«Ya sabes cómo es Van», decía resignado un espectador ayer, cuando el Price encendió las luces señalando el final del show tras sólo hora y media, sin despedidas ni bises. Al león de Belfast se le tolera todo, se le aplaude todo, se le venera y en su caso, se le reza. Se lo tiene ganado, claro.
Su visita era uno de los acontecimientos musicales del año (y también uno de los más caros), y el público lo hizo notar cuando salió vestido de negro, con su sombrero, su saxo y sus gafas de sol, flanqueado por una corista, un teclista y trompetista, un bajista, un guitarrista y un baterista.
El sexteto arrancó el recital empleando el jazz como vehículo para clásicos del calibre de «Brown Eyed Girl» o «Days like this», cambiando su cadencia y su espíritu para disgusto de los que esperaban escucharlas clavadas a las grabaciones originales. Pequeño, muy pequeño disgusto hay que decir, pues los destellos de grandeza permanecieron en su sitio, inalterables.
Comenzaban a escucharse los primeros gritos de «¡Uau!», «¡Yeah!» entre el público cuando el irlandés dejó el saxo para pasar a la armónica y empezar a derivar hacia el blues, con una «Baby please don’t go» espectacular en su contención, a punto de estallar en cualquier momento, con esa baqueta marcando el tic-tac contra el borde del timbal. El Price, casi lleno, se rendía a sus pies.
El rugido del león cobró aún más intensidad en «That’s Life», «If you only knew» y «Early in the morning», llegando a un epatante punto álgido de negritud con «I believe to my soul» de Ray Charles. Y vuelta al jazz a lo grande, con una maravillosa «Moondance» aderezada con sus solos de bajo y batería y un genial diálogo final entre el saxo y la trompeta con sordina, que desató una de las grandes ovaciones de la velada.
Flotaba en el ambiente, no obstante, la ligera sensación de que la contención se estaba extendiendo demasiado en el tiempo, de que se echaba en falta un estallido que pusiera a la gente en pie, un instante de pura fantasía antes de terminar. Estéticamente, no ayudaba que un técnico de sonido estuviera recorriendo el escenario constantemente comprobando cachivaches, ni la pose del guitarrista, de espaldas al público y sólo atento a su jefe. Pero con semejante repertorio y tamaño artista, sólo había que esperar.
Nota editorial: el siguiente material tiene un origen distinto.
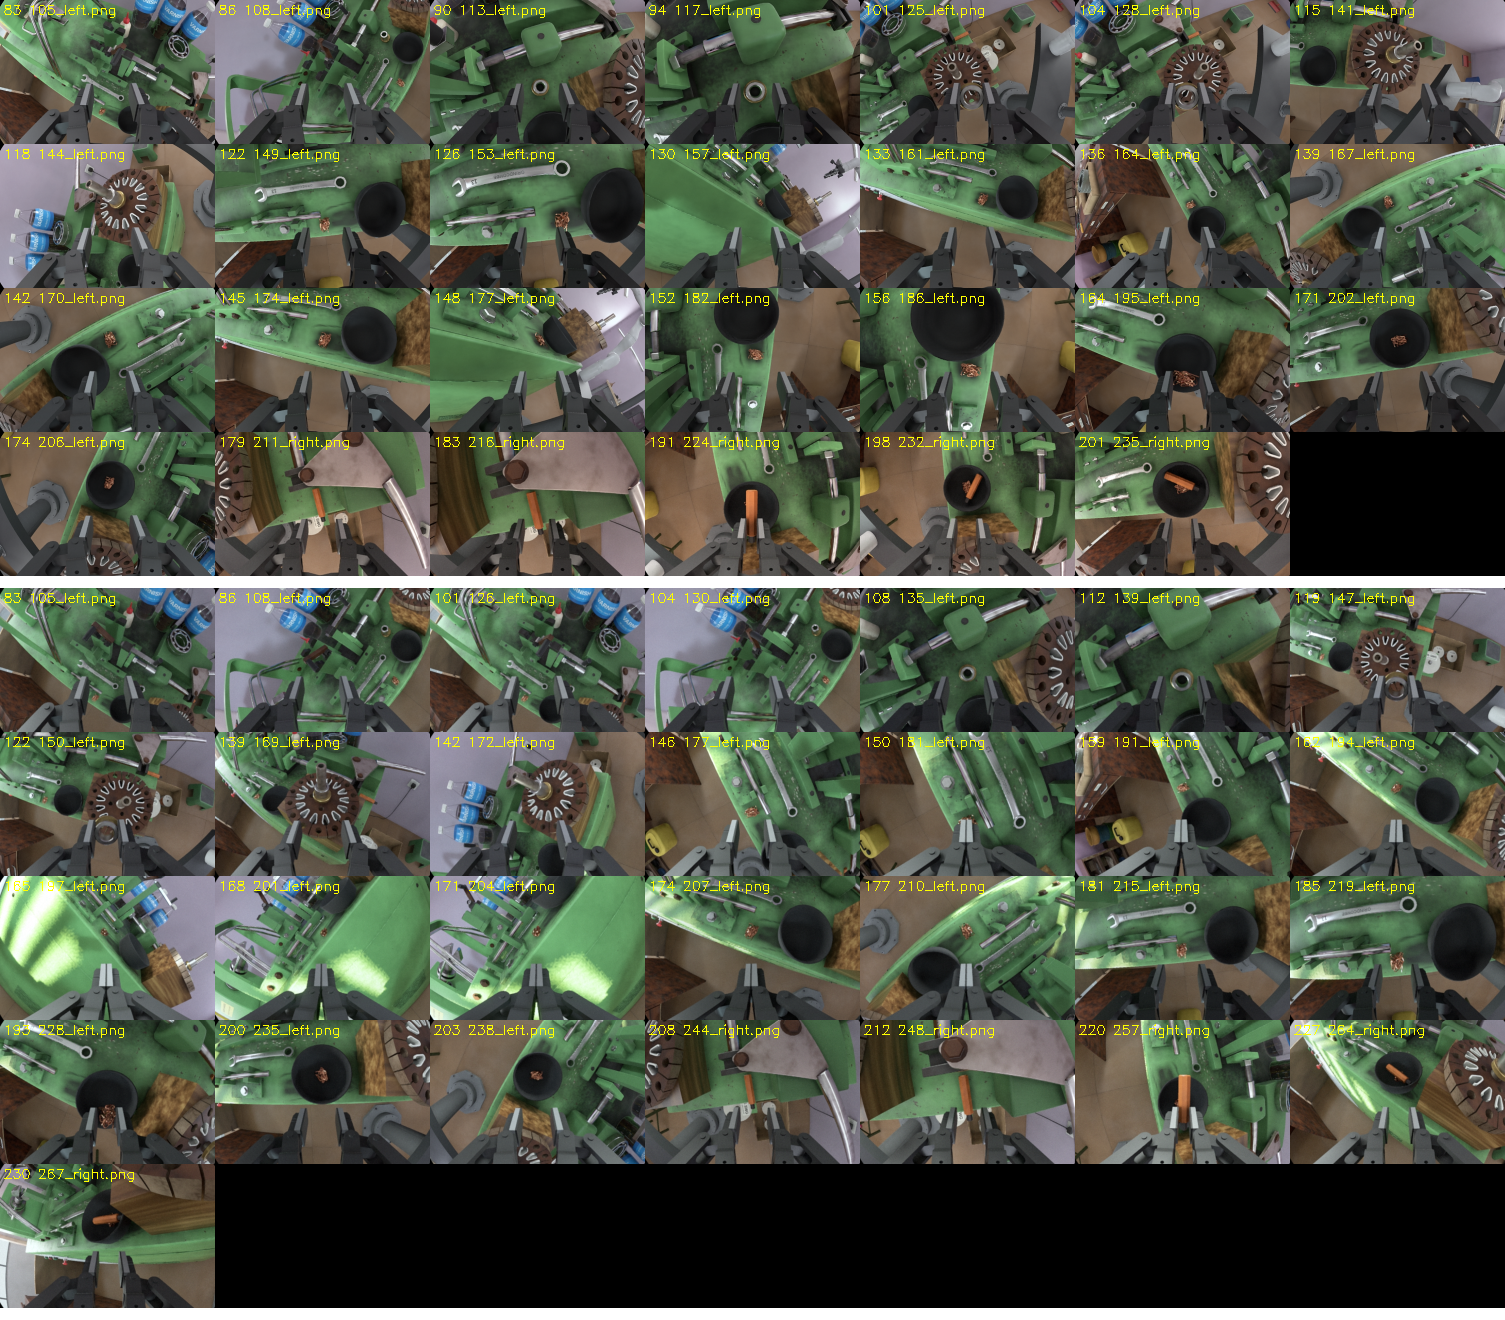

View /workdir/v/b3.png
Tras «Enlightenment», el pluscuamperfecto soul de «In the afternoon» volvió a demostrar que pocos saben difuminar las fronteras de la música negra tan suavemente como lo hace Van Morrison. Justo después, cogía la guitarra por primera vez en toda la noche, cuando en realidad quedaban pocos minutos para la no-despedida. Y es que pocos imaginaban que después de «Whenever God shines his light on me» y una espectacular «Help me» en la que Morrison hizo las virguerías de antaño modulando su voz como un ángel bluesero, vendría el final con una emocionantísima «Ballerina»,
Y mientras terminaba la canción, Morrison se marchó para no volver, sin decir ni una palabra a su público (ni siquiera un homenaje a Allen Toussaint), sin rematar la jugada con su primer gran hit, esperado por todos… Y así sus fans se fueron a casa, contentos, sin pena, ni «Gloria».